- Born: USA
- Education: University of Michigan
- Notable work: Promoter of Essmart

= Diana Jue =

American female activist

Diana Jue-Rajasingh (born Diana Jue) is an American female activist who is promoting life-improving technologies in South India. She has established the Essmart network in association with Jackie Stenson, whom she met while at MIT, to disseminate technology innovations which are largely unknown in the rural areas of India and China. Through this network of community initiatives she and her friend created distribution channels. In 2015, Forbes named Jue-Rajasingh as "one of Forbes' 30 under 30." In 2016, Jue-Rajasingh entered the Strategy doctoral program at the University of Michigan Ross School of Business.

== Biography==
Jue-Rajasingh initial years were spent in Los Angeles. She did her under graduation and graduation studies at the Massachusetts Institute of Technology with a master's degree in Urban Studies and Planning with specific thesis research work in rural South India. This was done before she worked for Essmart.

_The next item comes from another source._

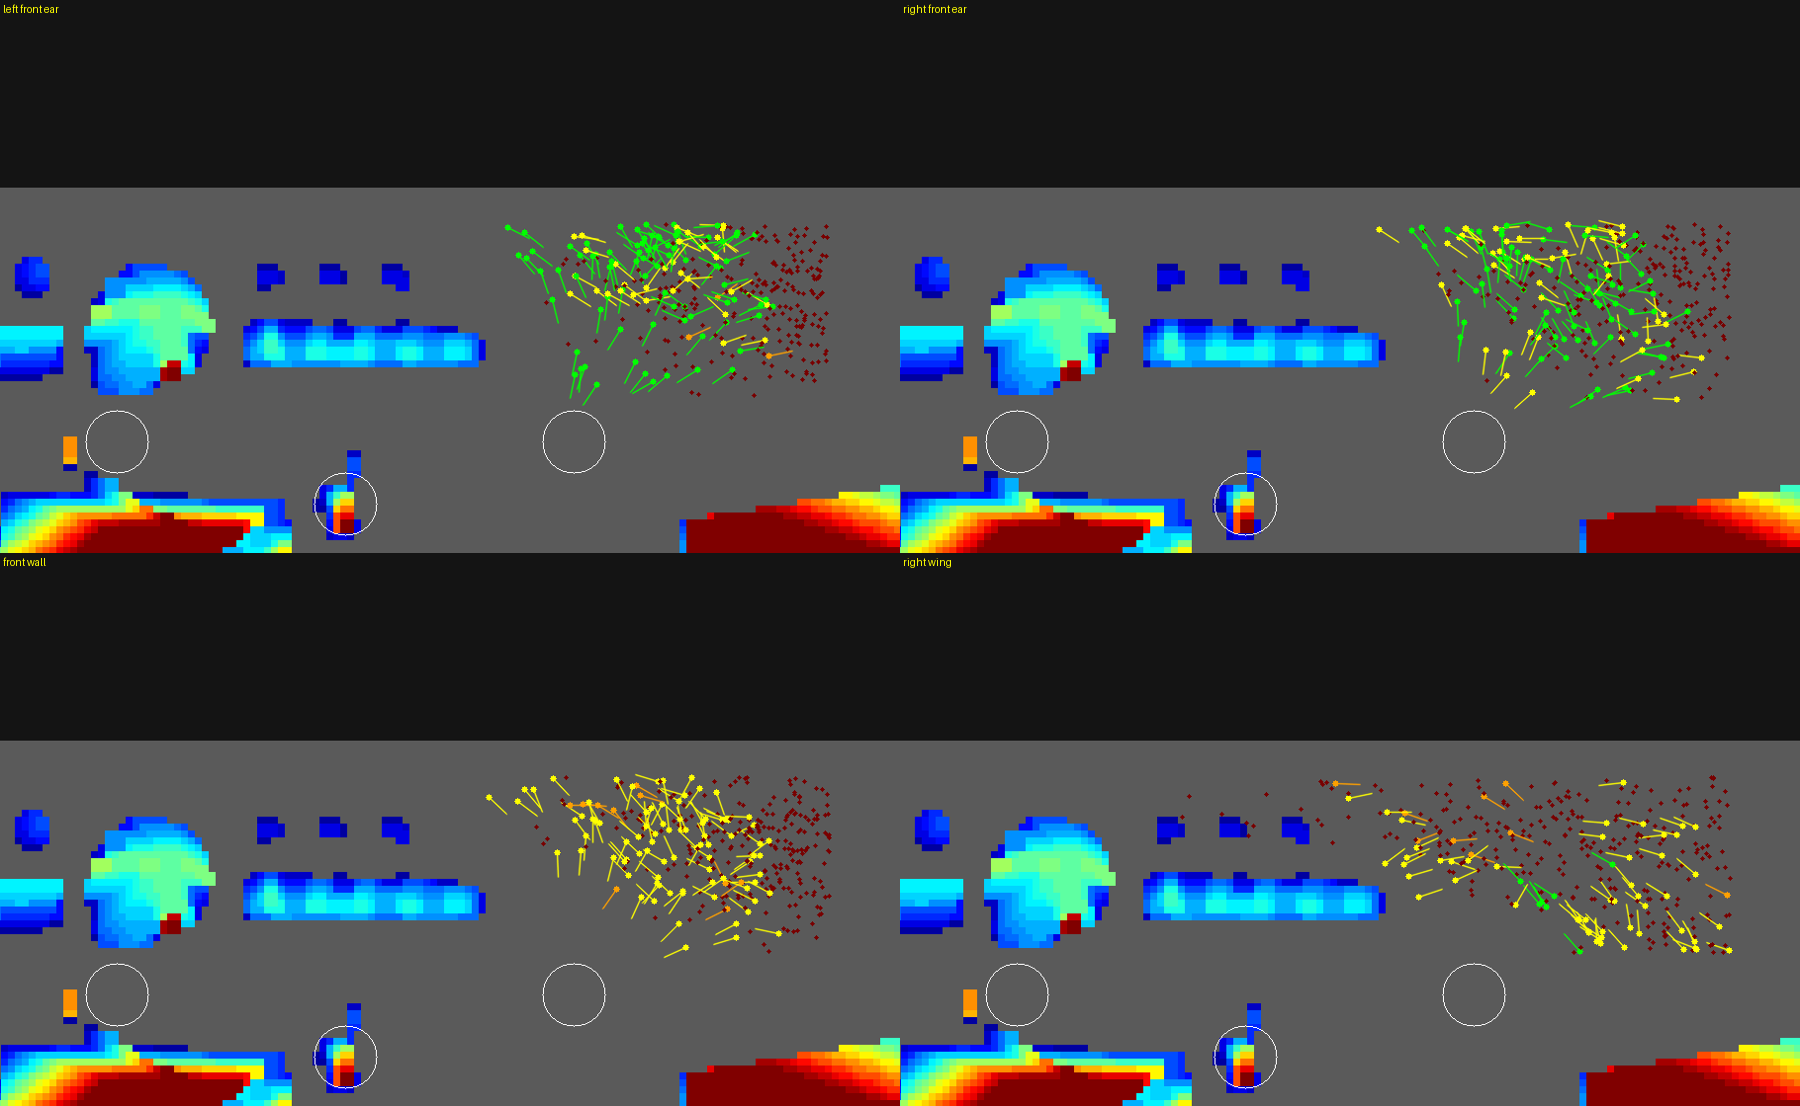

After her college studies she toured South Asia and China. This made her realise that most people of rural areas with low income did not use any innovative technologies in their daily life. She and her friend Jackie Stenson who had made a similar tour of Sub-Saharan Africa same to the same conclusion that social-impact technology should be made available to the rural poor. This prompted them to establish, in 2012, the "Essmart Global, ‘a world distribution company for a catalogue of life-improving goods"

Initially shop-owners in South India were skeptical about the products Jue-Rajasingh and her partner wanted to market through their outlets. They convinced them by arguing that no Chinese manufacturer had approached them to sell their product. Essmart now operates from Bangalore and in Tamil Nadu and Karnataka village shops sell Essmart's products in India, which were unknown to the rural people. Some of the products marketed by Essmart art are solar lantern, water filters, rechargeable batteries, cooking stove to minimize smoke, and use of fuel.

Her articles have been featured on blogs of USAID's Frontiers in Development, MIT Entrepreneurship Review, and Stanford Social Innovation Review.

==Awards==
Jue-Rajasingh is recipient of many awards notable of which are the Fulbright-Nehru Research Fellowship and several awards by MIT to promote her research and Essmart. In 2014 she was awarded the Cartier Women's Initiative for the Asia-Pacific region.